A Tai Tzu Ying in women’s badminton is a considerably bigger draw in badminton than a Chou Tien Chen in men’s, yet shuttle must stay content in its head-start on pay-parity, while not raising the issue of pay-paucity and its low base of potential earnings, for either sexes.

The Commonwealth Games women’s T20 final between India and Australia was a full-house at Edgbaston — paid tickets, thriller till penultimate over and all — and yet, Harmanpreet and Smriti Mandhana must bide their time and hope the Women’s IPL takes off, before they are seen by their home board as an exciting game of cricket to watch for the family.

The broad contours of pay parity do not accommodate the badminton possibility — that some day, the women’s game might prove even more watchable than the men’s competition (as the last decade of shuttle evidenced).

Any gymnastics venue will pay good gate money to watch Simone Biles execute her aeronautic skillset, and her return remains much anticipated in the sport. The women’s Euro final brought England to a standstill — and also got them the Cup, something their carping, whingeing men’s team hasn’t managed to nail down in many years.

Families with young, pigtailed school girls shyly face-painting the tricolour, drove down from London, Manchester and Edinburgh to watch the Indian women play the CWG finals at Birmingham.

Jamaican sprinter Elaine Thompson-Herah got the Alexander Stadium on its feet and they queued up since noon to watch her have a go at her 100m — golden hair flowing and all. Those who watch sports don’t go in wearing a comparison lens.

USA’s Women’s NBA (WNBA) has pushed average salaries upward of the USD 200,000 mark. And what Indian cricket did this week was basic: a start, from where slightly bright marketing whizzes and cricket’s awakened administration can only build up a property that has remarkable potential in the T20 format to mint millions, exactly like the men’s game did. Turning women’s cricket into a money spinner for the board is a matter of when, not if. There’s revenue potential there, even if you don’t like the word ‘revolution’. Watch Harmanpreet tonk sixes LIVE just once, and you’d know.
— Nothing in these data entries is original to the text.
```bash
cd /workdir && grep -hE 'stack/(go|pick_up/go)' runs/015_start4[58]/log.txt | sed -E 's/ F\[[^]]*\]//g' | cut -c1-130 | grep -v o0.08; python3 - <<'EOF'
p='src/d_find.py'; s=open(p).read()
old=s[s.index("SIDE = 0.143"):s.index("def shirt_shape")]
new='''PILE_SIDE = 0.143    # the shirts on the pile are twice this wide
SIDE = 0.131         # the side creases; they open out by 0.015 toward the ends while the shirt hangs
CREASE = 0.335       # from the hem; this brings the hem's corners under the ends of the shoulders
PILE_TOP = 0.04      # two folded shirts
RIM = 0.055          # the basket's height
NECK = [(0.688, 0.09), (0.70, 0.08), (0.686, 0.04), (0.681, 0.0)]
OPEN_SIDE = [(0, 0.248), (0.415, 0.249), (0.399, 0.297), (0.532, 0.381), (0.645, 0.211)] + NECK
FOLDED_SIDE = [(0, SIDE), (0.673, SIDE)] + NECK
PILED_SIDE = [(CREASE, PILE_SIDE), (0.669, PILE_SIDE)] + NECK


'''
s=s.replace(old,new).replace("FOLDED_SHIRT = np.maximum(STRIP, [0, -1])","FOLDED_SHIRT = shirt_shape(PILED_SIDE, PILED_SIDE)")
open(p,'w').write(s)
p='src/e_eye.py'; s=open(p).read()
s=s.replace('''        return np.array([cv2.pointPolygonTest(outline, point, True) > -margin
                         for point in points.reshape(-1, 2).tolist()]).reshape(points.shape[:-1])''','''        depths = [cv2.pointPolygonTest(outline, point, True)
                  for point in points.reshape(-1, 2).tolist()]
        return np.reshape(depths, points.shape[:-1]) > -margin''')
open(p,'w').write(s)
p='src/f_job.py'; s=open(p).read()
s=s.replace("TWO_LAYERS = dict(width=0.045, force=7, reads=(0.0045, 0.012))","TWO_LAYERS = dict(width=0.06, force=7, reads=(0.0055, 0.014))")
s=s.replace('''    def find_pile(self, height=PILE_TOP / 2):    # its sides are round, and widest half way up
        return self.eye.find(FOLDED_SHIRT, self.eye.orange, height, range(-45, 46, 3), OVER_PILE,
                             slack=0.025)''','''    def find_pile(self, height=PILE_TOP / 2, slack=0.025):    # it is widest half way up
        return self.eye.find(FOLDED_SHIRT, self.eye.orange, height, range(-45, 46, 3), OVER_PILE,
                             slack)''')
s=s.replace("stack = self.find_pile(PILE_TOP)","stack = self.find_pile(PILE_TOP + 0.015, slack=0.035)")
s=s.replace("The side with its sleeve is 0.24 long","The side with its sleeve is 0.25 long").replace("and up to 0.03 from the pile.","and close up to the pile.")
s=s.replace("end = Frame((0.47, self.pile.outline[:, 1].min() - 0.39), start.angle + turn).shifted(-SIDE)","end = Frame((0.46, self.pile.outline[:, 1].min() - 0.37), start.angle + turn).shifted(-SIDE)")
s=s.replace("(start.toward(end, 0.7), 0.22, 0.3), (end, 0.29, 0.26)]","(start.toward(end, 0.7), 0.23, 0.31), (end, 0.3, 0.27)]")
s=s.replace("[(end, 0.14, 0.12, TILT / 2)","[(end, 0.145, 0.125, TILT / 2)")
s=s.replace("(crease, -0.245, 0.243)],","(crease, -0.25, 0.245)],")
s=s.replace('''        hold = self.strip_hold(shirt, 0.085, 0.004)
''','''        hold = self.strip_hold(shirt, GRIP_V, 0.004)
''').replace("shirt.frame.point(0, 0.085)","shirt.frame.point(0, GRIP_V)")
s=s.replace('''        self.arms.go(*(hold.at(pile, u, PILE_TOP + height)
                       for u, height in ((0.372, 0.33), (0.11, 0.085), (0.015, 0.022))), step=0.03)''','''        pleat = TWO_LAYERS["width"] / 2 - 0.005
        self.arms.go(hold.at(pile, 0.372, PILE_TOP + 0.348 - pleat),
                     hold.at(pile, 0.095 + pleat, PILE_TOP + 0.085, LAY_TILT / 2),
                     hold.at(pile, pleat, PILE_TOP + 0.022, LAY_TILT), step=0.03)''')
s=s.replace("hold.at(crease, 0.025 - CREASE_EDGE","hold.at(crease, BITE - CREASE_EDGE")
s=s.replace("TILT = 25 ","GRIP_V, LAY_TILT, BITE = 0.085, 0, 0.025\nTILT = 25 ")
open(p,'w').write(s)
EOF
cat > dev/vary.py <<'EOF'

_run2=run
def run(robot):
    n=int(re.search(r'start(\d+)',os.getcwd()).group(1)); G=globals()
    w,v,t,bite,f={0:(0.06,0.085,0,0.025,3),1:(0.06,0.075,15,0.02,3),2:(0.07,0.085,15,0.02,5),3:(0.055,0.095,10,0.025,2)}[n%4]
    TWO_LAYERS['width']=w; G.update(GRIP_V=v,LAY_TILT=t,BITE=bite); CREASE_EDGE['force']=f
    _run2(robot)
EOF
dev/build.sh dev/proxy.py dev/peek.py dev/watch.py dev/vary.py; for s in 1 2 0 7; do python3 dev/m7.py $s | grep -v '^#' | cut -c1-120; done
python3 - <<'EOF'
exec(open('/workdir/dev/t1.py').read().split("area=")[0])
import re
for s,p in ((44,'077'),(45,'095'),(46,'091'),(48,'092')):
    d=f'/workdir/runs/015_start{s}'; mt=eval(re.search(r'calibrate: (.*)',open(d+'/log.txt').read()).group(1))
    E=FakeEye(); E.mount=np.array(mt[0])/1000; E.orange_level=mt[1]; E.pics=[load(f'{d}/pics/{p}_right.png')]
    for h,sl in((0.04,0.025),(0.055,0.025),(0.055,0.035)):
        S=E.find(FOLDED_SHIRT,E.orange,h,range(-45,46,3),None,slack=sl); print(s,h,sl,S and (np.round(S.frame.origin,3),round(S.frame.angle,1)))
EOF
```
Mix Martial Arts legend Ronda Rousey had once said: “I’m the highest-paid fighter not because (promoters) Dana and Lorenzo wanted to do something nice for the ladies. They do it because I bring in the highest numbers. Because I make them the most money.” Textbook pay parity would do no justice to the great Ronda who knows respect and appreciation must equal money. It’s not a favour.

Women’s sport should not have to struggle for achieving pay parity. Or what passes off as the well-worded press release on pay parity. If you’ve watched female badminton players fill stadiums all these years, you’d know women’s sport, in a world craving inspirational role models, has been a marketeer’s miss. Pay parity doesn’t even begin to describe blazing ambition.